At Felons, a restaurant in Brisbane, I joined students from the Queensland University of Technology for dinner. I asked one accounting student what his perception of the United States is. He laughed as he said “a wild, wild west,” just missing an “obviously” to complete the sentence. He continued, distraught with the lack of regulation for corporations and the freemarket facade. Thorpe had a similar experience.
“They couldn’t understand, like the rationale for the entrance into the Iraq War, which they thought they saw as devastating to the stability of the Middle East, and certainly harmful to people there,” said Thorpe.
It’s clear: our communities are undeniably fighting the same fights. Our governments are complicit in the same harmful policies. I came to many realizations on this trip, but ultimately discovered something greater. I was indifferent to this collective struggle because I was meant to be, and further introspection unveiled the illusion and shaped a new worldview.
I live in a country where it is noble to be independent and self-reliant. Where the man living on the street and the woman relying on government assistance for groceries are met with the same response: they simply didn’t try hard enough. It is this misconception that exposes the most dangerous aspects of individualism: perceiving the struggles of others as separate from our own and believing the root causes are somehow the product of individual decisions as opposed to systemic oppression.
When I came back to Seattle, I uncovered that individualistic ideologies manifest in many different ways. It took witnessing a collective fight for justice abroad, for me to realize our struggles are inextricably linked.
“I think it’s important not to exceptionalize our own experiences. And we see that in the United States a lot,” said Thorpe, alluding to the concept of American exceptionalism which uniquely positions the United States as an ideologically superior empire compared to other nations. “But I think that that really obscures a lot of the commonalities that we face, both in our struggles and even in our triumphs, with people in other areas of the world.”
Perceiving struggle as an individual experience as opposed to a communal endeavor jeopardized my worldview.
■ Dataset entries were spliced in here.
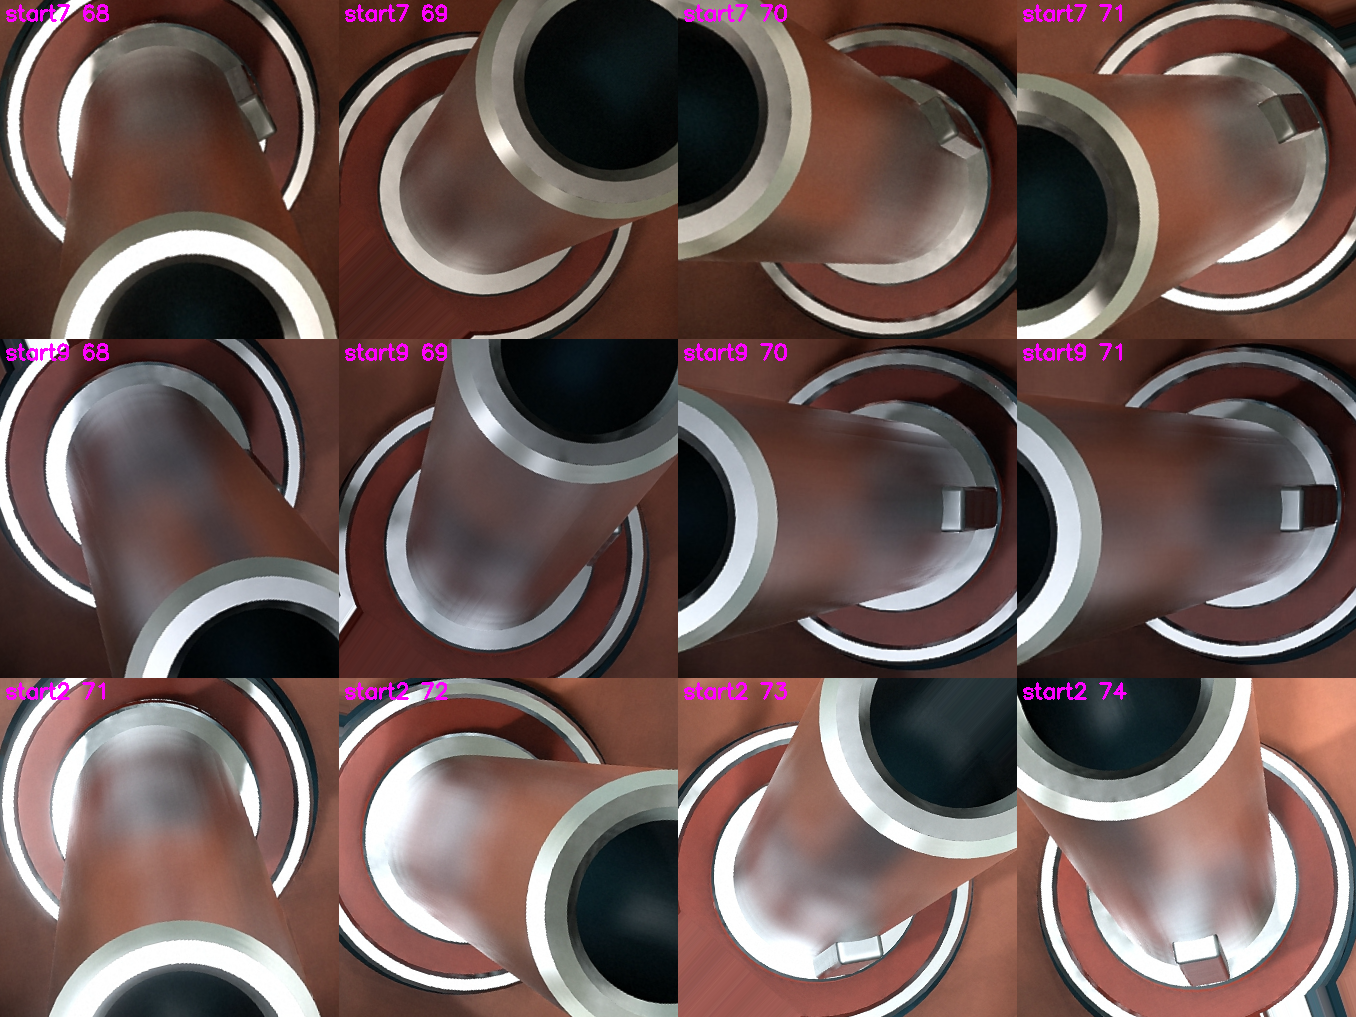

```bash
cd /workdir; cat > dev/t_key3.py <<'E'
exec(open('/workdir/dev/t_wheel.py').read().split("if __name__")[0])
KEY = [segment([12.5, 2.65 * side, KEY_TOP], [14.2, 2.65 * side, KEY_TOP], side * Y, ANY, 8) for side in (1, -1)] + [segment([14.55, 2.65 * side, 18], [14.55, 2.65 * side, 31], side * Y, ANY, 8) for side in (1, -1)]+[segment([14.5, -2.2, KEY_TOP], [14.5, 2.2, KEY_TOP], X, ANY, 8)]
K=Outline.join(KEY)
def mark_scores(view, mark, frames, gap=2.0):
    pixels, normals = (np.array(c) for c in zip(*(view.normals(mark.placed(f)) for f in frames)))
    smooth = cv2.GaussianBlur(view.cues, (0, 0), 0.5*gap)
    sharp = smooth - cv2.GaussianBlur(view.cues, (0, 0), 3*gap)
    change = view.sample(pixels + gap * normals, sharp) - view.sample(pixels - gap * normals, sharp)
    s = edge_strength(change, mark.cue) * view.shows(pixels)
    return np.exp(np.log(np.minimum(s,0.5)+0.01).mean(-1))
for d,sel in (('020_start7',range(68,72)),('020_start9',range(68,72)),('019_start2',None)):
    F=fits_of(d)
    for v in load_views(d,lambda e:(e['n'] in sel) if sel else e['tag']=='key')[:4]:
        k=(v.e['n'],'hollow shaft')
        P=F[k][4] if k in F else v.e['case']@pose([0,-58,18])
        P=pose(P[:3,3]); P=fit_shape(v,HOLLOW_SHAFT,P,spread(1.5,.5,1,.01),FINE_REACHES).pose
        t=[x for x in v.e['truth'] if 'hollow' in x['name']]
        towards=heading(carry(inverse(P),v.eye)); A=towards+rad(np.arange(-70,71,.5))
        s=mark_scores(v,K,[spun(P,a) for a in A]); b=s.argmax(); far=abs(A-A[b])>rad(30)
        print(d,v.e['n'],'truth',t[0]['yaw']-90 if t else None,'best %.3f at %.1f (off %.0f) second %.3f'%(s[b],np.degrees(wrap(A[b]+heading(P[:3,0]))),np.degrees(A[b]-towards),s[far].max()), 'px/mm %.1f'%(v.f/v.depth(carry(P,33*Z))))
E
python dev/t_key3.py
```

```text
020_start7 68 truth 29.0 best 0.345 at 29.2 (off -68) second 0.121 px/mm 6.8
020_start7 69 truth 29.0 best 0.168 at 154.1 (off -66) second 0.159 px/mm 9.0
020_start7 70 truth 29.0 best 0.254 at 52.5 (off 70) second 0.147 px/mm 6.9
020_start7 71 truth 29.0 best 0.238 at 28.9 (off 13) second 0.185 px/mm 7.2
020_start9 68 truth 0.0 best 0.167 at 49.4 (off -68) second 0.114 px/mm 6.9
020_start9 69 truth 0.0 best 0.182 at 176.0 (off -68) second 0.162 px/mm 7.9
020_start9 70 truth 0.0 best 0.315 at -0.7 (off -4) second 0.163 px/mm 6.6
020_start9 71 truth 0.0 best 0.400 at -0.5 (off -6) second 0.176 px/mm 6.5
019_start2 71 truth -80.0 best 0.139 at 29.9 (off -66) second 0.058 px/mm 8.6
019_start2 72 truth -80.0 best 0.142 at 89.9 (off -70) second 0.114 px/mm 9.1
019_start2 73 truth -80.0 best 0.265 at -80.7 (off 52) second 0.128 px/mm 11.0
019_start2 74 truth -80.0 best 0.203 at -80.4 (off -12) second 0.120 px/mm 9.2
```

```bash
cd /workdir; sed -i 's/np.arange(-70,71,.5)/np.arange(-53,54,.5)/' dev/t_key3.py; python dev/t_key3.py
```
The social injustices experienced by Australians are no different from those in the U.S, or anywhere else in the world. When we’re together, we’re capable of fighting a larger empire that believes there is a correct way to organize against inequality. That warps the mind to believe our neighbors are unconcerned with our struggle, that justice will come if we wait.
“There comes a time when the cup of endurance runs over,” said King in “Letter,” “and men are no longer willing to be plunged into an abyss of injustice where they experience the bleakness of corroding despair.”
The context of King’s piece is important. He wrote “Letter” while experiencing segregation and severe state violence. Though the circumstances have changed, the presence of injustice has never ceased. As the trip concluded, one classmate dreaded returning to the disorder, referencing the current political state of affairs back home. He was echoing my line of thought from before I arrived. But now, at the end of my study abroad experience, I distinctly understood that our collective fight for a free and just world must persist even in the presence of divisive forces. It is a radical and crucial effort.
King captured this sentiment over 60 years ago and it is just as vital today.